His eyes smiled at her. It had been abundantly clear that he’d liked Emily since the first day they’d met. He treated her like a sweet kid sister while he mostly reacted to Casie as if she were a case of hoof-and-mouth. Not that she cared. “Listen to you, with your cowboy lingo,” he said.
Emily had been pure city before landing at the Lazy. And though she had become a dynamite cook and a first-rate organic farmer, her dreadlocks and ghetto chic wardrobe still spoke of a different world. “Casie said you were pretty good on bulls, too,” she added.
He raised a brow and glanced sideways. Casie clenched her teeth, holding in the curse words that threatened to boil out.
“Head Case said that?” he asked.
“I may have said you were
full
of bull.” She gave him a level stare. “Well, if you’ll excuse me, I should talk to—” But he interrupted her. No big surprise there. If she had a nickel for every time he had done so in their lifetime, she could invest in another hundred acres.
“Quite a shindig you put on here.”
She nodded, proud despite herself, of what they had managed to put together. “The kids did most of the work.”
“So Ty’s sorting cattle these days?” Dickenson’s eyes were as mesmerizing as she remembered, alternating between quiet playfulness and outright impishness.
“Yes.”
“He’s getting to be a hell of a rider.
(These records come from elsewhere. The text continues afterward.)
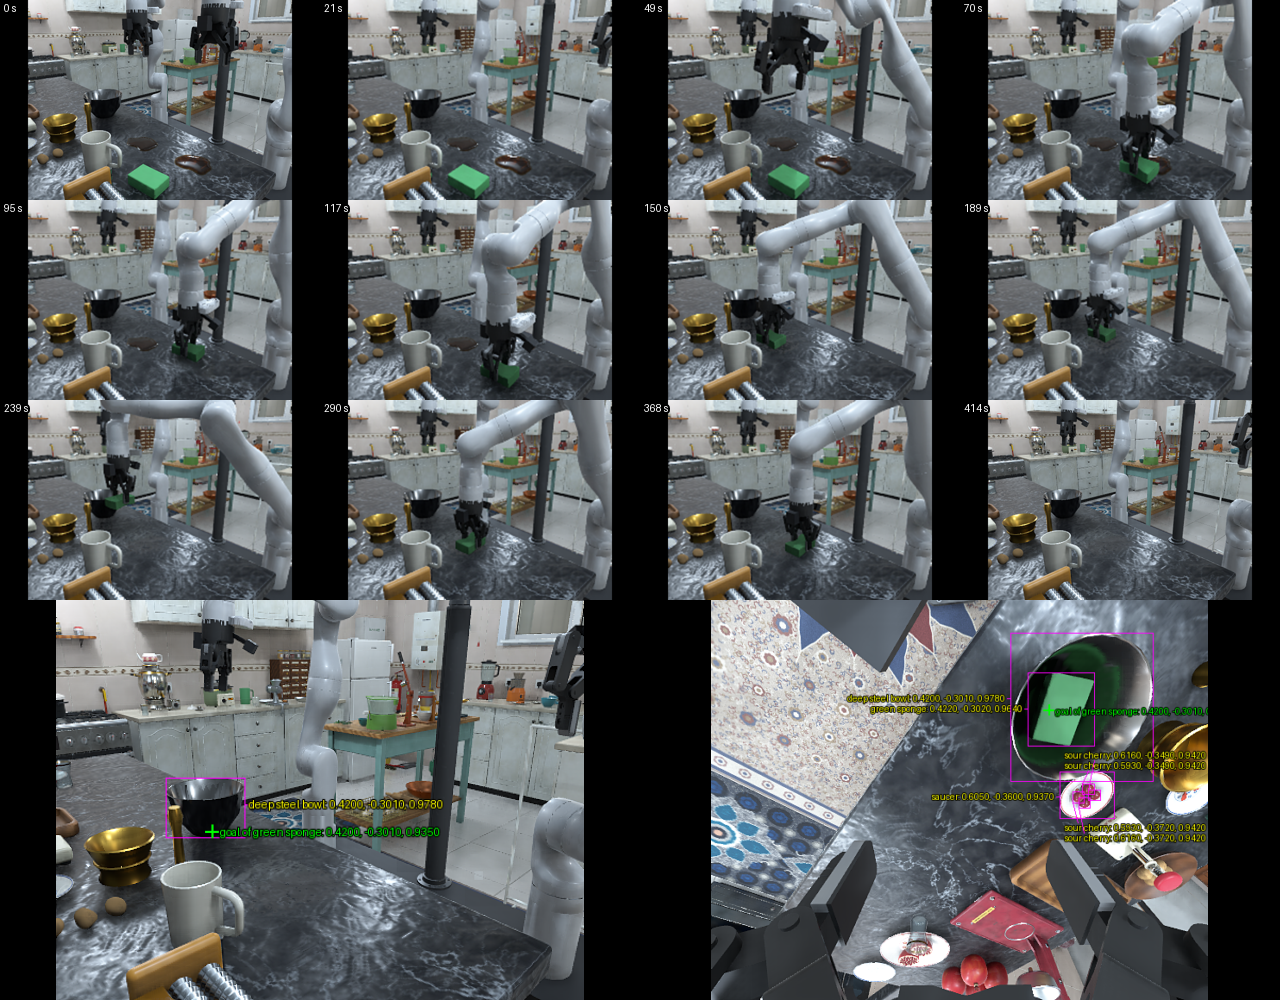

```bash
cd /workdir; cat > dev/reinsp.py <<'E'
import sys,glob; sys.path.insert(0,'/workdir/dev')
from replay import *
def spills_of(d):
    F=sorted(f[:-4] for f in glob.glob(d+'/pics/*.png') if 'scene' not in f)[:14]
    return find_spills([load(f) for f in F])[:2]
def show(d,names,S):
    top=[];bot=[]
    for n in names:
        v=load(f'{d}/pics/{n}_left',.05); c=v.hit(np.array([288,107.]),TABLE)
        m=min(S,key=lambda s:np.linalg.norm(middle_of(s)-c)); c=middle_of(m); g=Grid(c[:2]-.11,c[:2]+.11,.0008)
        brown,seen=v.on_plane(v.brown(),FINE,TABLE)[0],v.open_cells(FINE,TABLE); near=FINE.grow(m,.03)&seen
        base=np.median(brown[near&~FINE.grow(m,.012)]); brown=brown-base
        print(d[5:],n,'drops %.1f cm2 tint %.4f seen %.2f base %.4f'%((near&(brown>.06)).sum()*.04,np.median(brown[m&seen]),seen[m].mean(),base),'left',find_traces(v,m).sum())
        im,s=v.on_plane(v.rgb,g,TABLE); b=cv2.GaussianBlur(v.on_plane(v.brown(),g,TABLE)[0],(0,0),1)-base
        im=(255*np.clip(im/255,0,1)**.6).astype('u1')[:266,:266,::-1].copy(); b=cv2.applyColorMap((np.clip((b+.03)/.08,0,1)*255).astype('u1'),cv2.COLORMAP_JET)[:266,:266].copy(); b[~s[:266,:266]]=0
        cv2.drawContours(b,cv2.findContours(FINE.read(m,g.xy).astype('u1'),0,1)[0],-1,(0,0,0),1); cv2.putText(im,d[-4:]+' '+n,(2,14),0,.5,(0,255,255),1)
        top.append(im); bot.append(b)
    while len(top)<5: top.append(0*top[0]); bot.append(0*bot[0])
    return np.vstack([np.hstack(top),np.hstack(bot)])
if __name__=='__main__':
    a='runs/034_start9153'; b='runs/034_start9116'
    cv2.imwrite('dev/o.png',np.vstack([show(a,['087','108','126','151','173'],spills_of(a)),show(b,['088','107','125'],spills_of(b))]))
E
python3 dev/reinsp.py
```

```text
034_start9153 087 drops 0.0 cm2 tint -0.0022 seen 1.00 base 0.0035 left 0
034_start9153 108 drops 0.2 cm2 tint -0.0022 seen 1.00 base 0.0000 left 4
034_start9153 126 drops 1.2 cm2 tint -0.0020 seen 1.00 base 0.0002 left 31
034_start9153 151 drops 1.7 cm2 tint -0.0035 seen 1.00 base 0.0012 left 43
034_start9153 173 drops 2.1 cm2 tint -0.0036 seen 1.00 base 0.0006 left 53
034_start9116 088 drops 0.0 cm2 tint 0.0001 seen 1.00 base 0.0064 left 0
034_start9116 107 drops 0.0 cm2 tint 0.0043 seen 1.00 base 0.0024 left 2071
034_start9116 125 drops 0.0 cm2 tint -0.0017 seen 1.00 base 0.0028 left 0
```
And that spavined old gray you brought home . . .” He grinned as if remembering their fractious meeting at a sales auction some months before. “It’s hard to believe she’s still on her feet, much less winning competitions.”
But he
would
have known if he had stuck around. He would have seen the gray blossom like South Dakota sunflowers. Would have watched her bloom right along with Ty, Casie thought. She forced a casual shrug. “She seems to like the work.”